7. Verzoekster heeft in haar brieven van 1 september en 2 september 2020 gereageerd en verschillende stukken opgestuurd. Zij heeft een brief van het ABP overgelegd van 11 februari 2010. Deze brief is niet aan te merken als een besluit als bedoeld in artikel 1:3 van de Awb. Daarvoor is vereist dat sprake is van een beslissing, inhoudende een publiekrechtelijke rechtshandeling. Met het begrip rechtshandeling wordt bedoeld een handeling die naar haar aard op rechtsgevolg is gericht. De brief van 11 februari 2010 beoogt niet een wijziging te brengen in de rechtspositie van verzoekster. Deze brief kan daarom niet worden aangemerkt als besluit.
8. Verzoekster heeft verder twee besluiten overgelegd uit 1991 waarin staat dat haar eervol ontslag is verleend. Uit het dossier is de voorzieningenrechter niet gebleken dat verzoekster tegen deze besluiten onlangs bezwaar heeft gemaakt. Als verzoekster terzake van deze besluiten een voorlopige voorziening wenst in te dienen moet zij zich eerst tot verweerder wenden en een bezwaarschrift indienen. Overigens is het de voorzieningenrechter niet duidelijk of dit de besluiten zijn waartegen verzoekster een rechtsmiddel wil aanwenden.

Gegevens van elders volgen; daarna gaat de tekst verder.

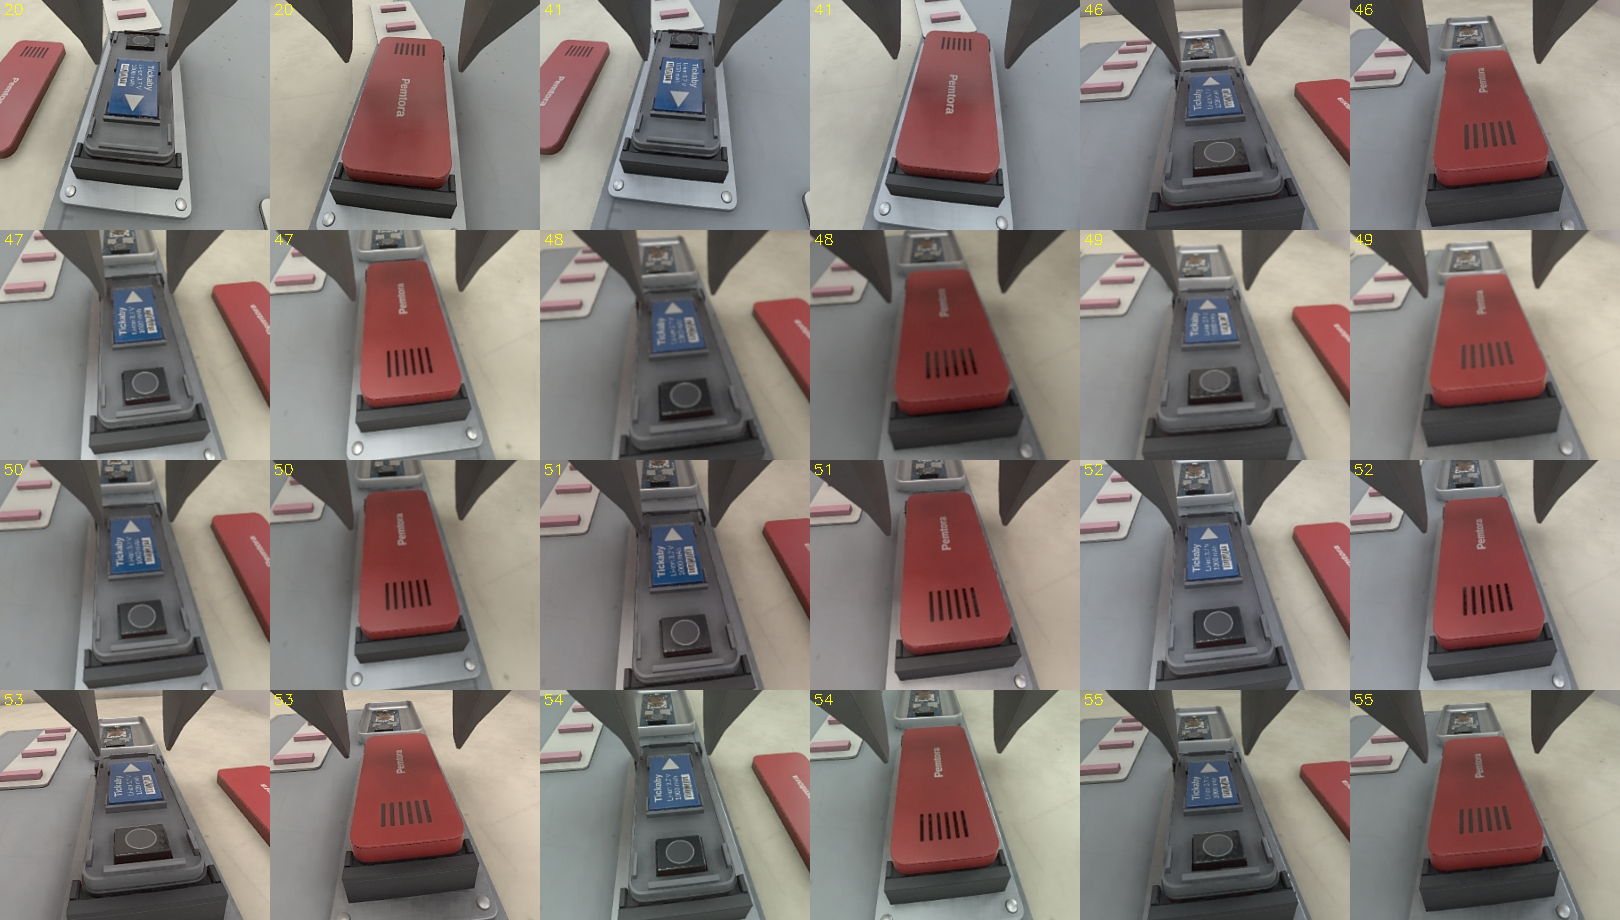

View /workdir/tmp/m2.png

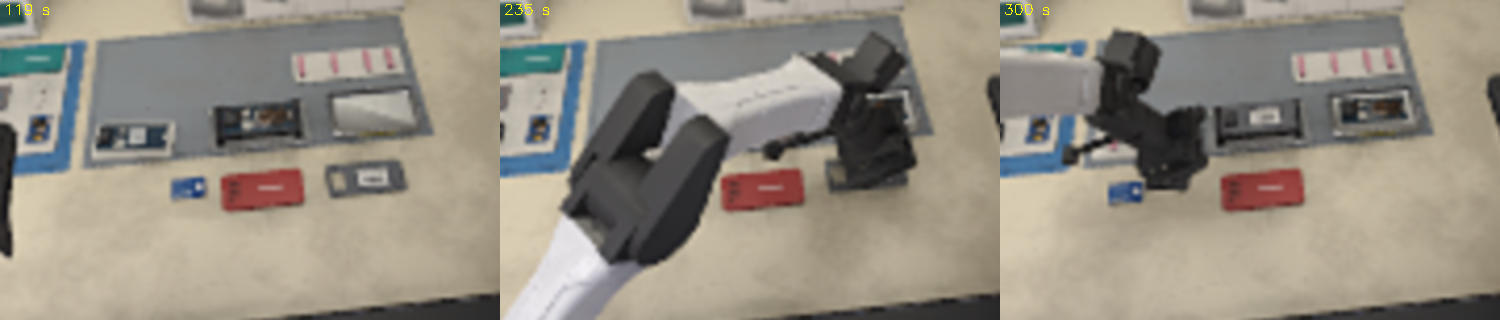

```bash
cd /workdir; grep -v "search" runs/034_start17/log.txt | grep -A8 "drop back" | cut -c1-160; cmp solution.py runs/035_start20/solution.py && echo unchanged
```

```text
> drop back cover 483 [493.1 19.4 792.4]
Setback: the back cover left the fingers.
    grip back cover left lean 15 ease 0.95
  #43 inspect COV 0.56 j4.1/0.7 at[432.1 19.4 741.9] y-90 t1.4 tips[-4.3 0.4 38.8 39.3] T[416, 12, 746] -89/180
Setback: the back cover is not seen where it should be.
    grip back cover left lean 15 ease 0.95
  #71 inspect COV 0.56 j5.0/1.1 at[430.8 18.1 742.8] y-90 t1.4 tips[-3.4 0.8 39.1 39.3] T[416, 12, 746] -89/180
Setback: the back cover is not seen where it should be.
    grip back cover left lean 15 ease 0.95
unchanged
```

Het ligt op de weg van verzoekster om hierover duidelijkheid te verschaffen en zij heeft dat niet gedaan.
9. Er bestaat dan ook geen verband (connexiteit) met een lopende procedure als bedoeld in artikel 8:81, eerste lid van de Algemene wet bestuursrecht (Awb).
10. Het verzoek is daarom kennelijk niet-ontvankelijk. Voor een proceskostenveroordeling bestaat geen aanleiding.

Beslissing

De voorzieningenrechter verklaart het verzoek om een voorlopige voorziening niet-ontvankelijk.
Deze uitspraak is gedaan op 18 september 2020 door mr. S.G.M. van Veen, voorzieningenrechter, in aanwezigheid van mr. A.G.C. Bulten, griffier
.
Als gevolg van maatregelen rondom het coronavirus is deze uitspraak niet uitgesproken op een openbare uitsprakenzitting. Zodra het openbaar uitspreken weer mogelijk is, wordt deze uitspraak, voor zover nodig, alsnog in het openbaar uitgesproken.
De voorzieningenrechter is verhinderd deze uitspraak mede te ondertekenen
griffier voorzieningenrechter
Afschrift verzonden aan partijen op:

Rechtsmiddel

Tegen deze uitspraak staat geen rechtsmiddel open.